Il dirigente blaugrana Javier Faus ha dichiarato che vuole raggiungere i 750 milioni di ricavi stagionali entro i prossimi 5 anni, anche grazie al piano da 600 milioni per la cittadella sportiva Espai Barça, con il nuovo Camp Nou, ristrutturato e dalla capienza aumentata, che potrebbe anche cambiare nome perché il club prevede di cedere i naming rights per rientrare di metà dell’investimento, il Palau Blaugrana, dove giocherà la squadra di basket, e il Miniestadi. Nella strategia del club, che punta a potenziare gli accordi di sponsorizzazione regionale come il Manchester United, pesa anche l’approvazione della contrattazione collettiva dei diritti tv della Liga a partire dal 2016-2017. Gli introiti saranno distribuiti per il 50% in parti uguali, per una quota da definire in base ai risultati degli ultimi cinque anni, per 1/3 del residuo in base alla vendita di abbonamenti e biglietti degli ultimi cinque campionati, per la restante parte in proporzione al bacino d’utenza.

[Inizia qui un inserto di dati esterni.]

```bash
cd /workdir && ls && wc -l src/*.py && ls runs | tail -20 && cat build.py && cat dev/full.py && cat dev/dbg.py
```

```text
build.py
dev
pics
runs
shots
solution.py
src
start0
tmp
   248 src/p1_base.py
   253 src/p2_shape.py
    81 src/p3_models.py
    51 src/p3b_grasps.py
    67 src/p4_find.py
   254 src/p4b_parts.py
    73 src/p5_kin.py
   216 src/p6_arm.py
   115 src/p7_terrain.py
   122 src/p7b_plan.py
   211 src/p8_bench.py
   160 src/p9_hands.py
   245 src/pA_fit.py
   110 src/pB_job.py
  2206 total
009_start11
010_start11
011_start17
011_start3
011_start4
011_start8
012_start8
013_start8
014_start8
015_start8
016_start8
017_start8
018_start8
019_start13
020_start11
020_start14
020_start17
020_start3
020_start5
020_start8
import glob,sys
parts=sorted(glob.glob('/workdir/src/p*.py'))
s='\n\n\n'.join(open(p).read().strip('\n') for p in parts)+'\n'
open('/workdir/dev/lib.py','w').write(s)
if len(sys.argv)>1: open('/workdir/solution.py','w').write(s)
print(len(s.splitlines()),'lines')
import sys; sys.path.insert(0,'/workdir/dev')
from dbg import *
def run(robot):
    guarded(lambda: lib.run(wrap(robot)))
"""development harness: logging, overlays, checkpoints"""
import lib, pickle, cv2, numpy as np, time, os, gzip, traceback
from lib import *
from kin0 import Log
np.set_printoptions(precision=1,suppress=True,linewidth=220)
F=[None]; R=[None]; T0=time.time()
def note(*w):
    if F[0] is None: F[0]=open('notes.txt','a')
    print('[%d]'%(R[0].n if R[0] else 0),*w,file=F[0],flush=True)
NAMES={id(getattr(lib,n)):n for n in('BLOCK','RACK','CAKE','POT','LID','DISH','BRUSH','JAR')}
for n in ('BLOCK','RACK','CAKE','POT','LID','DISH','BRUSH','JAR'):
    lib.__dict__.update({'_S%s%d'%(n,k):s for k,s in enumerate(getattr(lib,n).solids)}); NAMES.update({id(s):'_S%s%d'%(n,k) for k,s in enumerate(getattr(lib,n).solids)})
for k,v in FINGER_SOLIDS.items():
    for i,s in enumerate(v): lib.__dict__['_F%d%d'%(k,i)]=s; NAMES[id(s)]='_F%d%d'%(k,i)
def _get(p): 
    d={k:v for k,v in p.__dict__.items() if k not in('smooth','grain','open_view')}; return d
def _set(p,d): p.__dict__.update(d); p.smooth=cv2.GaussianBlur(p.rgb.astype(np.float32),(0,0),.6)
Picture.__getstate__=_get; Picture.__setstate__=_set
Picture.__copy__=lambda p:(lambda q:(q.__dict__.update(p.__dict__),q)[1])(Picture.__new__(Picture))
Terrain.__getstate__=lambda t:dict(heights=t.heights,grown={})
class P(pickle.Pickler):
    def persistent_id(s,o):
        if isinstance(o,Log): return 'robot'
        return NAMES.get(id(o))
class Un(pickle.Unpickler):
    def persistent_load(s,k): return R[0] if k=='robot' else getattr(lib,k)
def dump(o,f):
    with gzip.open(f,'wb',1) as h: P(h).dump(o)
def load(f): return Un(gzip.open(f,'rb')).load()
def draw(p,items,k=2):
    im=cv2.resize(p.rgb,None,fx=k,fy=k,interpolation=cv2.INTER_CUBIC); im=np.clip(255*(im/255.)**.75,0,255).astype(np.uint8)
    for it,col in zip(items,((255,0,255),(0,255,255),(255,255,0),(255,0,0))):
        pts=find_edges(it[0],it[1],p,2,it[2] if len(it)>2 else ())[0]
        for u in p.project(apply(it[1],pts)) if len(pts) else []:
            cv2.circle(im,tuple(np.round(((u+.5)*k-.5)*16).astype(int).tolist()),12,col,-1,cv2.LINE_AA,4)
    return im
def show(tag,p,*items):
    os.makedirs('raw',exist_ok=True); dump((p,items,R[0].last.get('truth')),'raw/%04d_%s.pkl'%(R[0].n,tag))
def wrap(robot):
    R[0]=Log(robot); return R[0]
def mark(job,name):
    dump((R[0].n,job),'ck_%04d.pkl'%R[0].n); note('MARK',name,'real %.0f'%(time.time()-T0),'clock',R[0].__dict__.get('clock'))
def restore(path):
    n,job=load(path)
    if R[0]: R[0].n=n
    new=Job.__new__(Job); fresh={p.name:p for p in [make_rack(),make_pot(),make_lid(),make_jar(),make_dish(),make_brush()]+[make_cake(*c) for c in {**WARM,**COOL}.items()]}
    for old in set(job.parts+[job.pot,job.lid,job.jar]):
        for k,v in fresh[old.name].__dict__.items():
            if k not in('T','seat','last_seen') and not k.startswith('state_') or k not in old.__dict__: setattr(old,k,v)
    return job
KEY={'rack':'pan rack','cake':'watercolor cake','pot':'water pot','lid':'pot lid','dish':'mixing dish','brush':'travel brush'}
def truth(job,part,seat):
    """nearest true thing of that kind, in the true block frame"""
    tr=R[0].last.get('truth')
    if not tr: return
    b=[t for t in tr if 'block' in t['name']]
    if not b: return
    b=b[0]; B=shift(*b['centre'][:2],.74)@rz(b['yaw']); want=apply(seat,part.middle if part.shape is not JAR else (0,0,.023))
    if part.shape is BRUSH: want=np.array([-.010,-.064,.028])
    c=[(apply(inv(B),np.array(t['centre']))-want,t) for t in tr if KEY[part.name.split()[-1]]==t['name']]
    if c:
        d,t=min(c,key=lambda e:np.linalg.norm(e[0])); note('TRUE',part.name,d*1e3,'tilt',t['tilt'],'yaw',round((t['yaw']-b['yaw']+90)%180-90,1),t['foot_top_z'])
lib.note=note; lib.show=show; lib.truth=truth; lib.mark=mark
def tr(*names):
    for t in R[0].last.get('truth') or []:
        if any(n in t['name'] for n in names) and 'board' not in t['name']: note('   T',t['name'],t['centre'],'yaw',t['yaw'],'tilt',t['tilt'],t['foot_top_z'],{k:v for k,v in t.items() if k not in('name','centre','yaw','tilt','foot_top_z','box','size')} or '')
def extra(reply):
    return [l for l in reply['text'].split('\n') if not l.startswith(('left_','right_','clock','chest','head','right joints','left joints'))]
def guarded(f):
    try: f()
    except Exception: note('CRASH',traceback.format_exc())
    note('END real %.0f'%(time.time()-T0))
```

Nessuna delle squadre potrà ricavare più del 20% del totale disponibile per ogni singola categoria di valutazione e nessuna potrà guadagnare meno del 2% della torta: in sostanza, il rapporto first to last non può essere superiore a 4,5 volte e, laddove superato, dovrà essere oggetto di interventi riequilibrativi. Tuttavia, per i primi sei anni, sono previste clausole di salvaguardia, disegnate sulle esigenze di Real e Barcellona, per evitare che i singoli club guadagnino meno rispetto alla situazione attuale. Anche in Spagna, dunque, i soldi continuano ad andare dove i soldi già ci sono. Ma non è con questi particolari che si vince una Champions League.